I’ve channeled all my google-fu into finding an answer, or leads on an answer. The first clue is this page which is trying to find the first Twitter user. It seems user numbers 1–11 are not currently active, so I’ll assume they were used for testing, and thus the first ever post made on the service we now know as Twitter was likely done using those testing accounts, which would have been deleted with the now-inactive 1–11 user accounts. (That’s how I test my web applications – get everything running smoothly, do some test posts, wipe the database and use that same wiped database for the live site, so the primary keys may still be saved in memory and thus the first row added in gets a primary key of 12 in the case for the user accounts).
That page also shows the same post which is seen in both of your links about setting up twittr (note the spelling). Because all three messages are identical, and because the timestamps on your two links are minutes apart, I conclude it is an automated post made by the server when the user account was created for the first time.

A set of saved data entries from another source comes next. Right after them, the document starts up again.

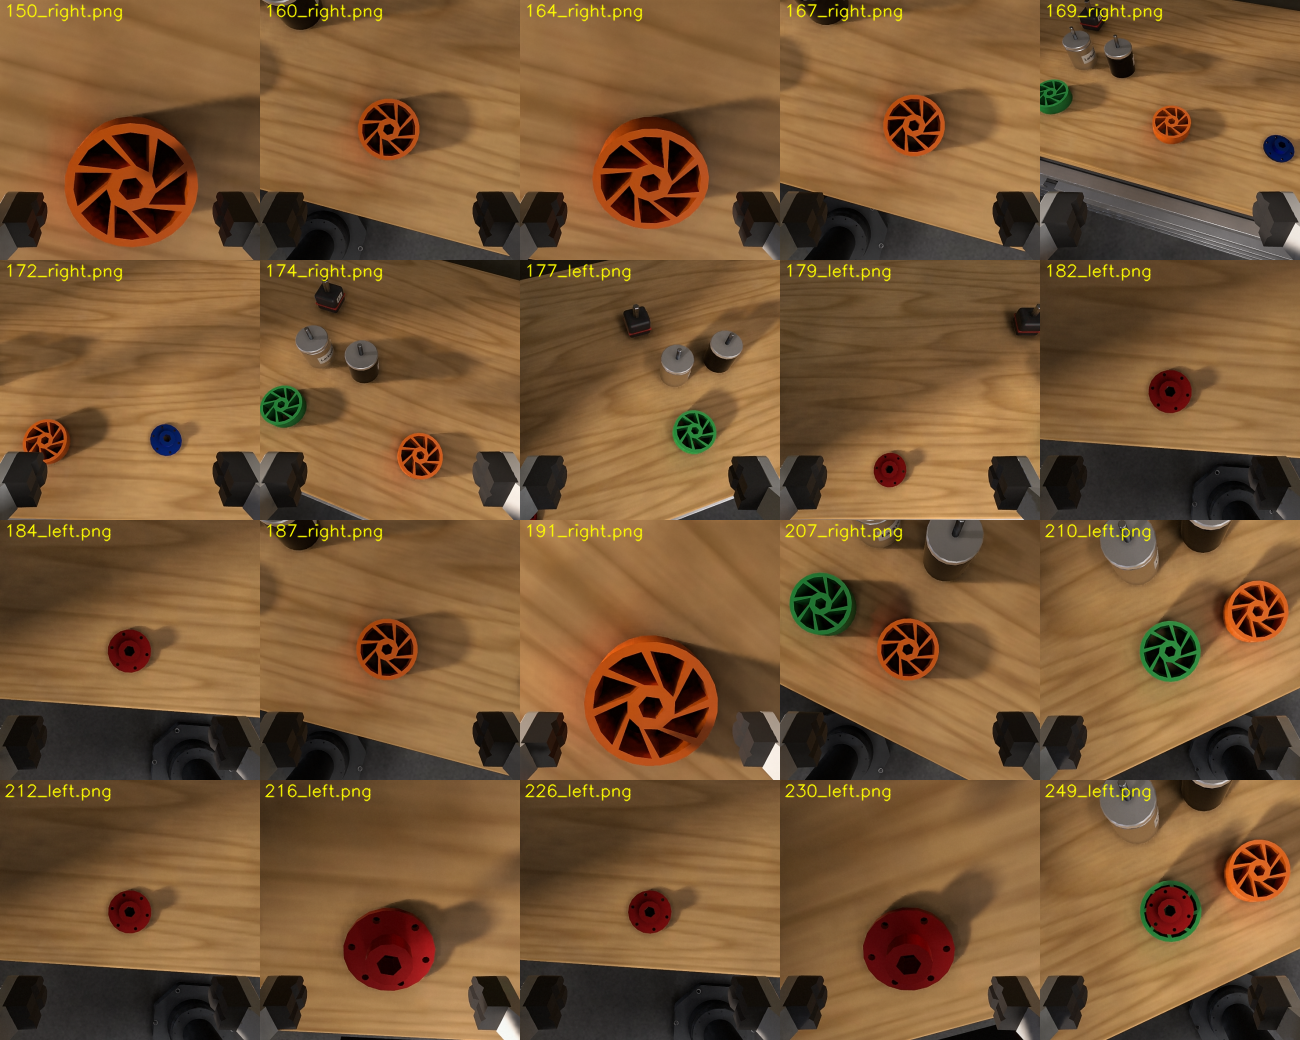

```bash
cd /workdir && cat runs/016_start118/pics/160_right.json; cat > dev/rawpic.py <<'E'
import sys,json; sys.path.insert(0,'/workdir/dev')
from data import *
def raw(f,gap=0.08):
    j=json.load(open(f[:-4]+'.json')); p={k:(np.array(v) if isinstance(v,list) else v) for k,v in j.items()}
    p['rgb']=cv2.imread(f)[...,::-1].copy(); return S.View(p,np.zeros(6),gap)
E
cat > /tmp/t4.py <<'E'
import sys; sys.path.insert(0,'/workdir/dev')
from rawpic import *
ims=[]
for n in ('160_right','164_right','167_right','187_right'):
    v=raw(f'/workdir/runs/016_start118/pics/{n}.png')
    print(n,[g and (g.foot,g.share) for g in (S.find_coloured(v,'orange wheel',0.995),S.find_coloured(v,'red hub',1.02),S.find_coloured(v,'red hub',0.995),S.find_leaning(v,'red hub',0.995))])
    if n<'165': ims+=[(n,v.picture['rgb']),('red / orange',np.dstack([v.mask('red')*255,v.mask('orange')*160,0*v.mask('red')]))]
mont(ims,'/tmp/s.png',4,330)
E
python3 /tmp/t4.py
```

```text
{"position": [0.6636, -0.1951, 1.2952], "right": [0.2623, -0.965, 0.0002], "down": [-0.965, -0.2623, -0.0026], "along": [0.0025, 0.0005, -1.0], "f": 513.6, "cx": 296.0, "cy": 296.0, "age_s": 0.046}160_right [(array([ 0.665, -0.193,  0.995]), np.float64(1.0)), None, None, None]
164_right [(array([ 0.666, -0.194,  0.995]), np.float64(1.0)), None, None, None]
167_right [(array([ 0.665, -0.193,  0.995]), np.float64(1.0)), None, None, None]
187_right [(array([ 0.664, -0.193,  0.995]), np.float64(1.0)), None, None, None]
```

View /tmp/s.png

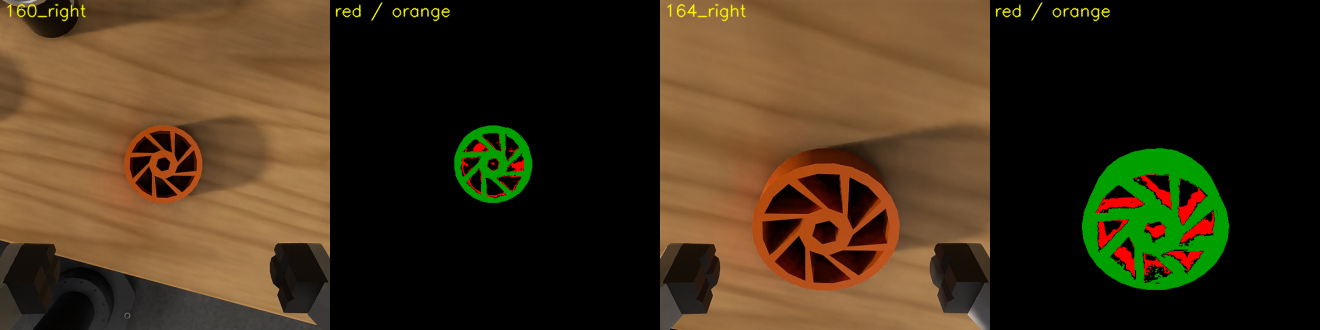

So my final conclusion is that the first Twitter post is likely a tie between the ones you’ve posted and any similar one that may be in the twitter account “jack” which is the oldest account on Twitter and logically the founder’s account. Very likely, the true first post on Twitter has been deleted during the testing phase.
OH! Check it! I’ve found it! http://twitter.com/jack/status/20 is, as I predicted, the same message you found, but dated one minute in the past.
So if you count that post as the server posting, the first true Twitter post is likely this one from Jack, as the only other accounts in existence at that time were (presumably, but not with any proof here) biz and ev, and neither of those accounts have a post at the URL between 20 and 29.